Madri, 8 jan (EFE).- O presidente do Governo da Espanha, Mariano Rajoy, advertiu nesta sexta-feira para uma possível coalizão dos socialistas com partidos independentistas para formar governo e afirmou que essa não seria a opção mais conveniente para a Espanha.

Rajoy, que foi hoje ao Congresso para tomar posse como deputado, voltou a insistir em sua proposta de um grande pacto de seu partido, Partido Popular (centro-direita), com os socialistas (PSOE) e Ciudadanos (centro liberal).

Os três formariam, disse, um "grupo forte de 250 deputados" em um parlamento de 350 cadeiras, que poderia levar adiante as reformas e que "transmitiria fora e dentro da Espanha uma mensagem de tranquilidade, estabilidade, segurança e certeza".

O PP, com 122 deputados, foi o primeiro colocado nas eleições gerais de 20 de dezembro, mas não com maioria suficiente para formar governo, por isso precisa pactuar com outros partidos para continuar no comando do governo, embora nenhum atá agora tenha aceitado apoiá-lo.

Caso Rajoy não possa formar governo, o líder socialista, Pedro Sánchez, lembrou ontem que o PSOE "assumirá sua responsabilidade" como segunda força política (90 cadeiras) e tentará liderar um Executivo apoiado pelos partidos progressistas.

Sánchez viajou ontem a Lisboa para conhecer a experiência política de Portugal, onde os socialistas presidem o governo com o apoio de duas forças de esquerda, após serem o segundo partido nas eleições.

Em declarações aos jornalistas, Rajoy disse que vê o líder socialista "capaz" de buscar uma coalizão de "oito ou nove partidos", alguns com abordagens independentistas, e que não acredita que essa seja a opção mais conveniente para a Espanha.

O presidente do Governo, que continua no cargo interinamente até a definição, não quis dar detalhes das conversas com outras forças políticas para conseguir sua posse e insistiu que continuará a defender sua proposta.
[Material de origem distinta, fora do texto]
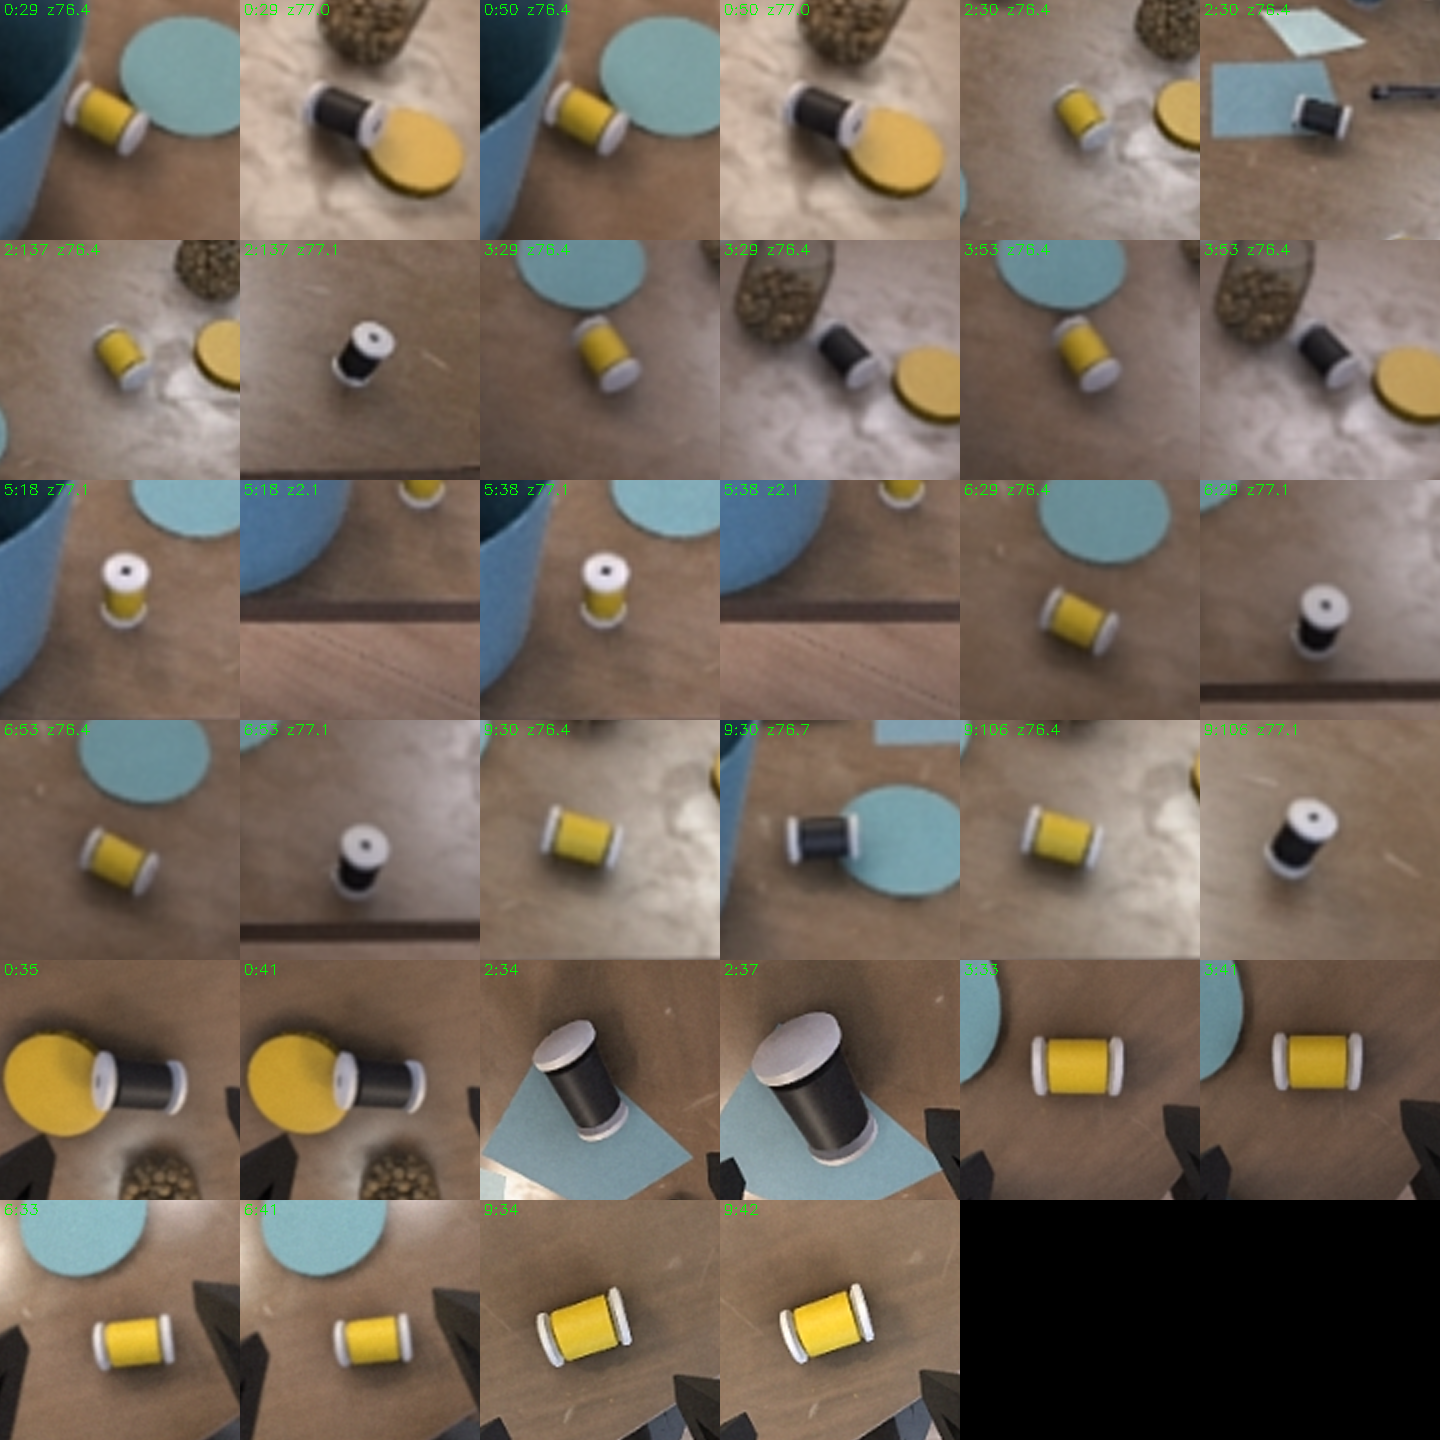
Rajoy explicou que não pôde fazer até agora nenhuma oferta concreta a Sánchez "porque ele não quis escutá-la", mas a fará no debate de posse.

O chefe do Executivo espanhol reiterou que só há três opções: o pacto que ele coloca, uma coalizão de "extrema esquerda", que inclua independentistas e partidários do direito de autodeterminação ou voltar a realizar eleições gerais.

A "melhor" das opções, ressaltou, é a sua, "porque o país precisa de estabilidade, certeza, segurança, consolidar a recuperação econômica e seguir no caminho de crescimento econômico forte e de criação de emprego".

O plano de Sánchez de tentar formar um governo de esquerda foi apoiado hoje pela presidente do governo da Andaluzia, Susana Díaz, que lidera o grupo socialista mais potente da Espanha, embora ela tenha afirmado que "não a qualquer preço, e desde que não ponha em questão a unidade da Espanha".

A possibilidade de pactuar com outros partidos foi questionada pela direção do PSOE, já que alguns líderes regionais não veem com bons olhos chegar a um acordo com o Podemos, novo grupo de esquerda que defende o direito a realização de um referendo sobre a independência na Catalunha, embora o partido seja contra a independência catalã.